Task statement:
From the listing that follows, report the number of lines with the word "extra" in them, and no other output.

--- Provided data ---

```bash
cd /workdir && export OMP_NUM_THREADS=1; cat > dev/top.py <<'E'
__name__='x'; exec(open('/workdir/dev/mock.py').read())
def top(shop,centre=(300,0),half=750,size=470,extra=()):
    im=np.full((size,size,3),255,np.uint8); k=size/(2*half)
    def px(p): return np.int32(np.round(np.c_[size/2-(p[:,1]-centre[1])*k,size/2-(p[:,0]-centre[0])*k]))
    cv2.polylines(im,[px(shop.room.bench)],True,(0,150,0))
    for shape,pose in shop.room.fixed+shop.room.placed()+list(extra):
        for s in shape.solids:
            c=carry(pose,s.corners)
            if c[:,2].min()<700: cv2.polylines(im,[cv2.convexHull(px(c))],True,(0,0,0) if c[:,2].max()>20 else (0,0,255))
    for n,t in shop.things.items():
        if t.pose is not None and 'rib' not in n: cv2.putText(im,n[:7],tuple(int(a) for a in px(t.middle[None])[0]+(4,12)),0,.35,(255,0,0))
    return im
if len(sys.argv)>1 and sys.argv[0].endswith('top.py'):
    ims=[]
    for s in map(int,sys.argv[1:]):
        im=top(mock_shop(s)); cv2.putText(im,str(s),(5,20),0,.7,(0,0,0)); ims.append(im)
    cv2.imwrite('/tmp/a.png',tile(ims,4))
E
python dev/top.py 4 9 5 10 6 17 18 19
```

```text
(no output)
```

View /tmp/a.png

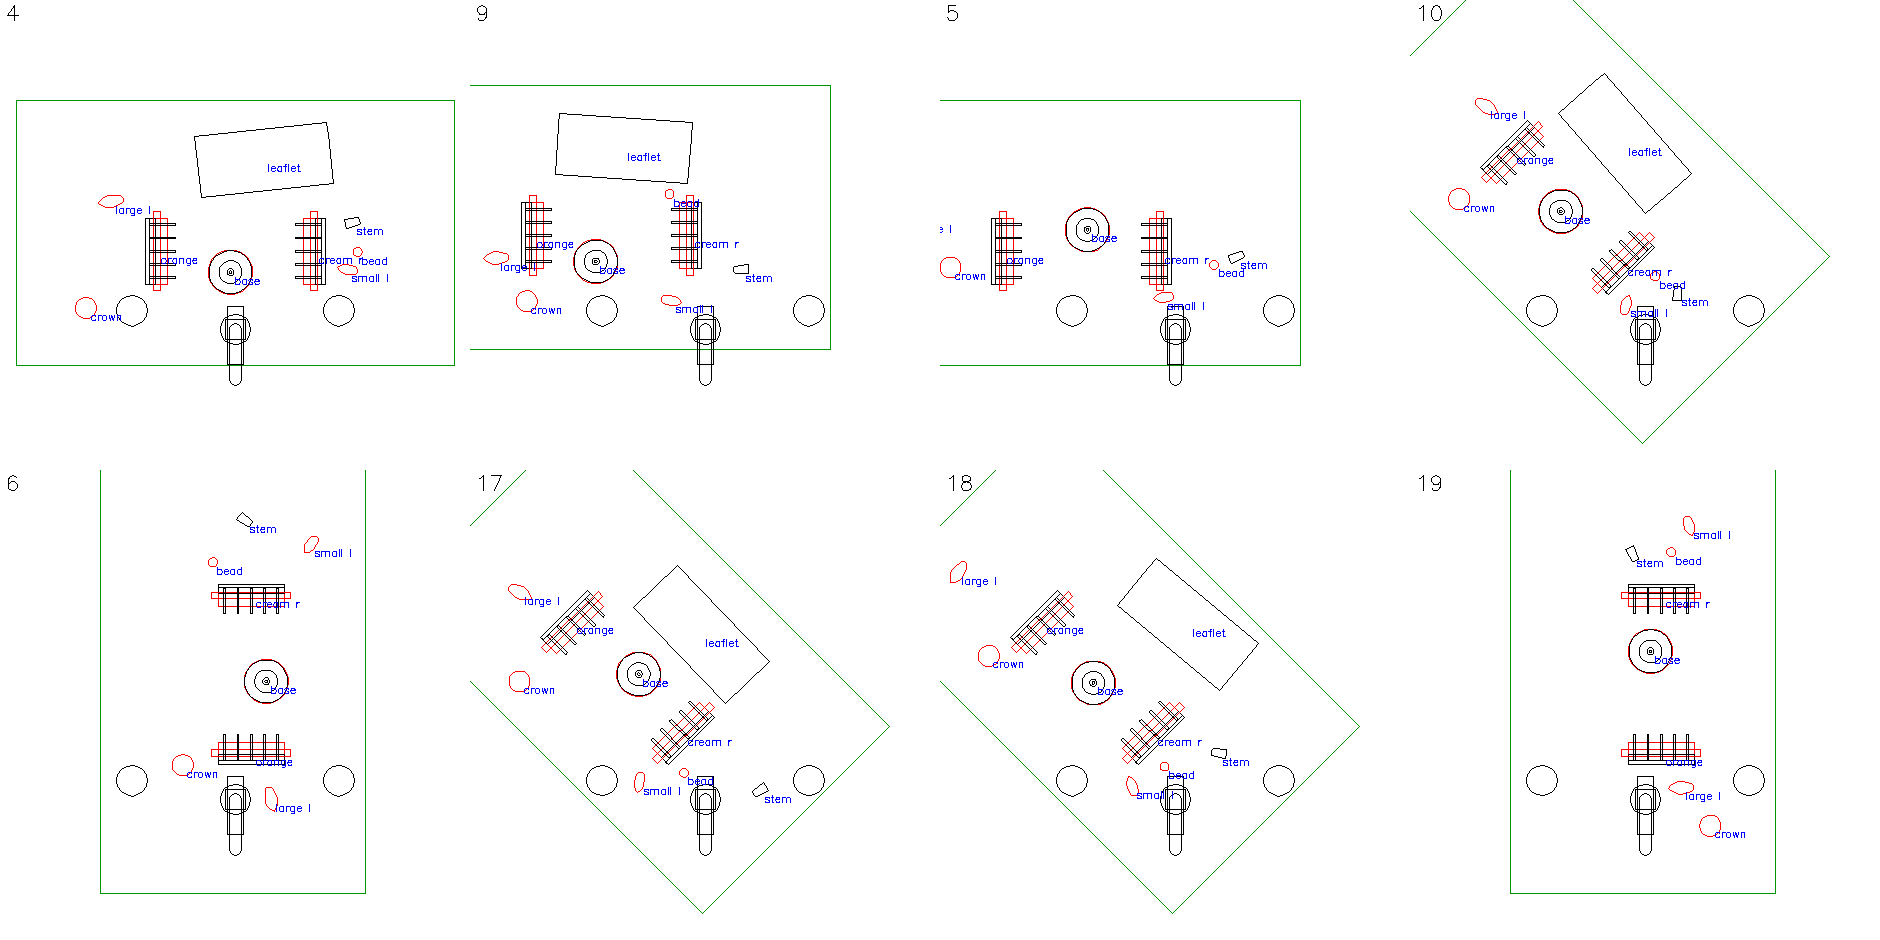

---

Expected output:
2